Topnews aus Deutschland

Bargeld ist Selbstbestimmung

In der Diskussion um die Begrenzung oder Abschaffung von Bargeld hat sich der frühere Präsident des Bundesverfassungsgerichts, Hans-Jürgen Papier, eingeschaltet. Er hält Beschränkungen von Bargeldzahlungen für verfassungswidrig. "Dies wären nicht gerechtfertigte Eingriffe in Freiheitsrechte, nämlich in die Vertragsfreiheit und Privatautonomie", sagte Papier der Frankfurter Allgemeinen Zeitung. Zudem habe das Verfassungsgericht immer wieder betont, dass die Freiheitswahrnehmung der Bürger nicht total erfasst und registriert werden dürfe. Eine gesetzliche Bargeldobergrenze und der Zwang, auf elektronische Zahlungsmittel zurückzugreifen, bedeuteten einen Schritt hin zur weiteren Reglementierung, Erfassung und verdachtslosen Registrierung. Auch sei nicht hinreichend nachweisbar, dass diese Beschränkungen zum Schutze des gemeinen Wohls wirklich geeignet seien, sagte Papier weiter.

Topnews aus den Regionen 

Europa:

Der sentix Konjunkturindex für den Euroraum verliert im Februar erneut 3,6 Punkte und notiert damit bei nur noch 6 Punkten, wie das Forschungsinstitut am Montag mitteilte. Die Lagebeurteilung fällt zum dritten Mal in Folge und notiert auf dem tiefsten Stand seit April 2015. Die Erwartungswerte trifft es noch härter. Mit 1,5 Punkten liegen sie so tief wie zuletzt im November 2014. Die Eurozone sei nicht immun gegen den Dynamikverlust in der globalen Wirtschaft, kommentierte das Institut die Umfragewerte. Die deutsche Wirtschaft kühle sich merklich ab, der gesamte Euroraum befinde sich jedoch noch im Aufschwung. Nicht nur die Schwellenländer, auch die USA sähen sich einer Konjunkturschwäche gegenüber. Die globale Konjunktur stehe auf der Kippe. Für Deutschland fällt der Gesamtindex um 3,6 auf 14,5 Punkte. Das ist der tiefste Stand seit November 2014. Die Lagebeurteilung sinkt um 2,6 auf 33,0 Punkte und die Erwartung um 4,1 auf -2,6 Punkte.

USA:

Auch für die USA hatten die Experten von sentix gestern keine guten Neuigkeiten. Der sentix Gesamtkonjunkturindex für die größte Volkswirtschaft der Erde fällt um 5,9 auf nur noch 3,7 Punkte. Das ist der geringste Wert seit Oktober 2012. Die Lagebeurteilung sinkt um 9,5 auf 17,0 Punkte und die Erwartung gibt um 2,8 auf -8,8 Punkte nach. Befragt wurden 1.101 Anleger, darunter 285 institutionelle Investoren. 

FX Market Outlook

Chinas Devisenreserven haben sich im Januar weiter rapide vermindert. Um den Wechselkurs des Yuan zu stützen, hat die chinesische Zentralbank bis zum Wochenende knapp 100 Mrd. US-Dollar verkauft. Mit nun 3,23 Bio. Dollar verfügt die Volksrepublik aber noch immer über den größten Bestand an fremden Währungen auf der Welt. Dennoch ist es der tiefste Stand sei 2012. Im gesamten vergangenen Jahr haben sich die Devisenreserven um mehr als eine halbe Billion US-Dollar verringert. Berücksichtigt man die jüngste Erholung des Euros gegenüber der US-Währung, dann kann aber davon ausgegangen werden, dass China im Januar noch mehr Dollar verkauft hat als es die offiziellen Zahlen zeigen. 
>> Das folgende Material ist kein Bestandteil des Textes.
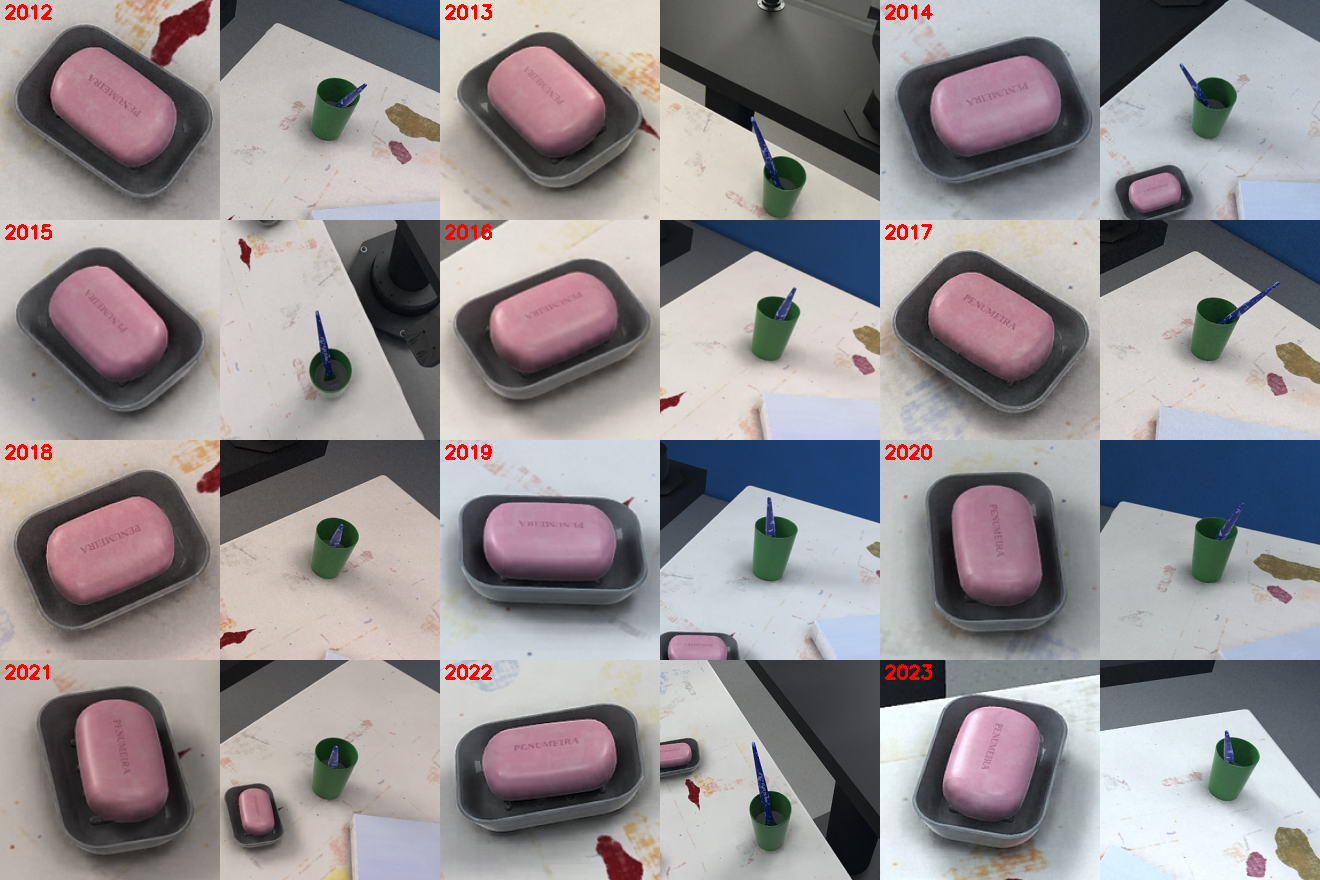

Viele Experten warnen vor regelmäßigen Interventionen, weil dadurch die Devisenreserven zu schnell abnehmen. Als Hauptursache für den Abwertungsdruck des chinesischen Yuan gelten Kapitalexporte privater chinesischer Anleger. Am 11. August vergangenen Jahres hatte die chinesische Zentralbank eine neue Währungspolitik eingeleitet, indem sie den Yuan stärker dem Marktgeschehen aussetzt. Dies hatte eine deutliche Schwächung der chinesischen Valuta zur Folge. Die Abwertung löste Sorgen über ein langsameres Wachstum in der zweitgrößten Volkswirtschaft der Welt aus.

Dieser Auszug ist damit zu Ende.